Sometimes the fights are so violent that we can hear them dragging each other around upstairs and hear every hoarsely screamed obscenity, along with the poor, doomed baby adding its own terrified protests to the infernal din from above.
During my recent whiplash holiday from work, I was here for the latest police visit, informing them that this was the nth time this had happened and what were they going to do about it, because these two lunatics were ruining the lives of everyone within earshot which, given their prowess at bellowing and screaming, was by now quite a radius.
“It’s a domestic, there’s nothing we can do unless a law is broken, speak to the landlord” is the standard police response to this type of enquiry, so once they’ve allegedly restored the peace, they just bugger off and leave us all to it.
So, having already complained several times to our landlady, who passed on our concerns to the landlord of the flat upstairs (which he rents privately, not through a letting agent, otherwise they’d be gone by now) I finally spoke directly to him on Monday, to find out what he was going to do about his Neighbours From Hell.

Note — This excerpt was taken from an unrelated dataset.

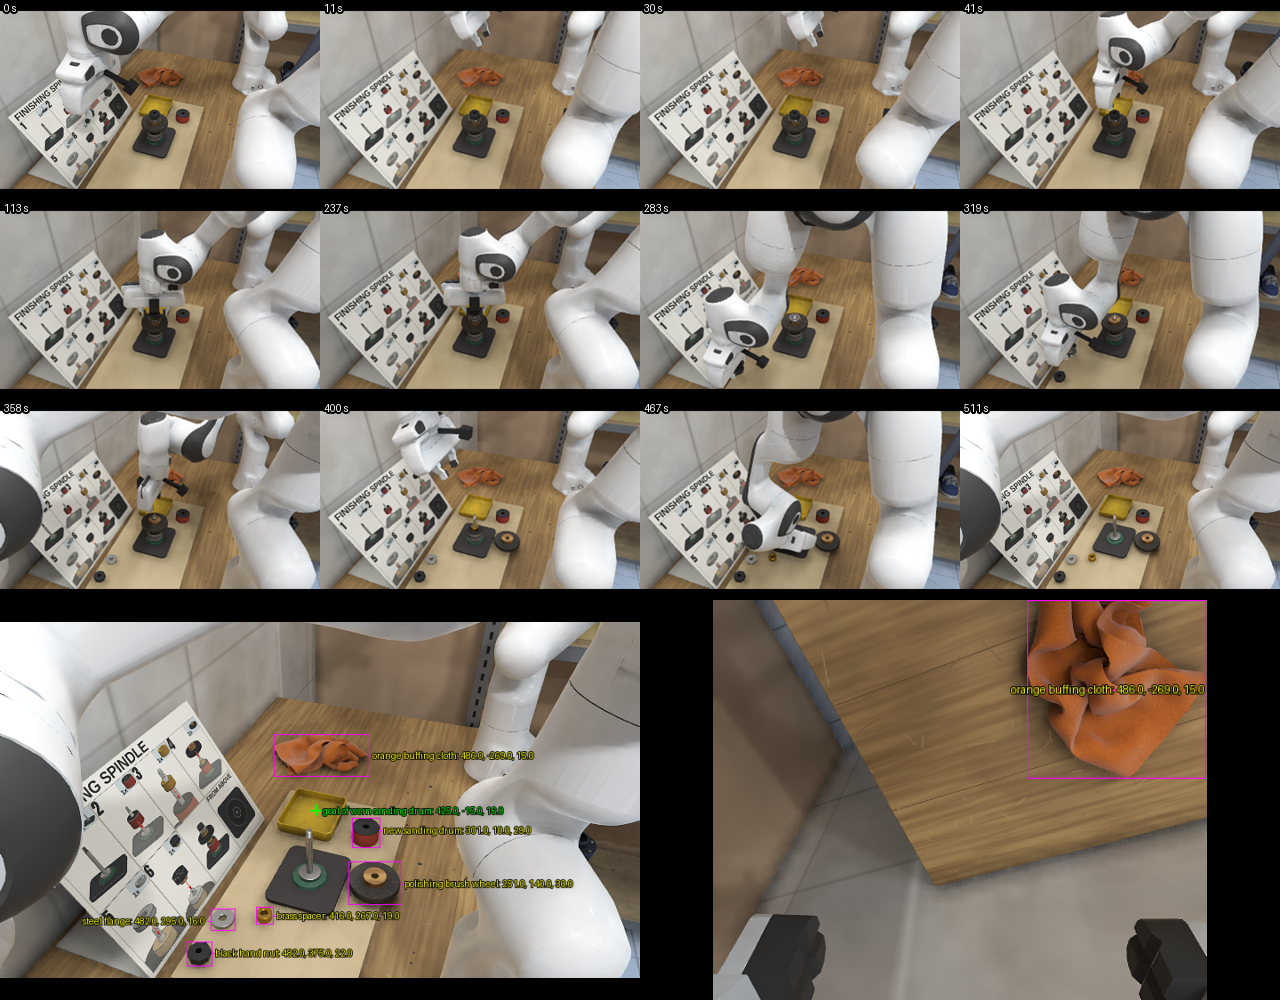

Now, I’d mistakenly been under the impression that he would be aghast at hearing of his tenants’ continuing bad behaviour and be keen to see the back of them asap, but no, no such luck.
He initially told me that he’d spoken to The Twat and that he’d promised there’d be no more arguments or noise.
I respectfully enquired when it was he’d acquired this assurance and he told me it was the day before.
I politely informed him that Mr and Mrs Twat had in fact woken Rhonda and Audrey up with a high volume slanging match at 5 o’clock that very morning and therefore, with the greatest of respect, The Twat was talking bollocks.
I also informed him, with nothing but the most delicate diplomacy, of course, that my wife and daughter were regularly subjected to frightening and distressing episodes of violence and that it was his responsibility to do something about it.
What, I enquired gently, the fuck are you going to do about getting rid of these two scumbags, (my diplomatic repertoire was beginning to wear thin at this point) who are making my family’s life a misery?
His answer was; “If at any time you or your family ever feel threatened or nervous in any way, you should of course call the police.”
I pointed out to him in a friendly tone that we had done that, several times, which was why I was ringing him; to tell him he had a pair of menaces to society living in his property and wouldn’t it better for everyone if he evicted them and replaced them with ordinary, decent human beings?
To which he gave this extraordinary reply; “I’m not going to evict them on your say so, I’ll evict them when and if I think the time is right.”
He’s only going to evict them if I stop complaining that he needs to evict them?
I smell spineless bullshit.
So I did ring the police, again, to ask their advice on a matter they obviously don’t really give a shit about. I even highlighted the child protection issue and they gave me some crap about them “always filling out an at risk form when a child is present at a reported disturbance”.
They told me to see a solicitor, or go to to the Citizens Advice Bureau, or (and this was when I softly hung up the phone) maybe I could try talking to the landlord…?
I did copy out all the landlord’s phone numbers several times and handed them out to the neighbours, making sure they definitely didn’t ring him every five minutes if they heard even slightly raised voices from upstairs.
I guess we’ll just have to wait until he decides the time is right to do something about it and hope his cowardly prevarication isn’t at the cost of the life of mother or child.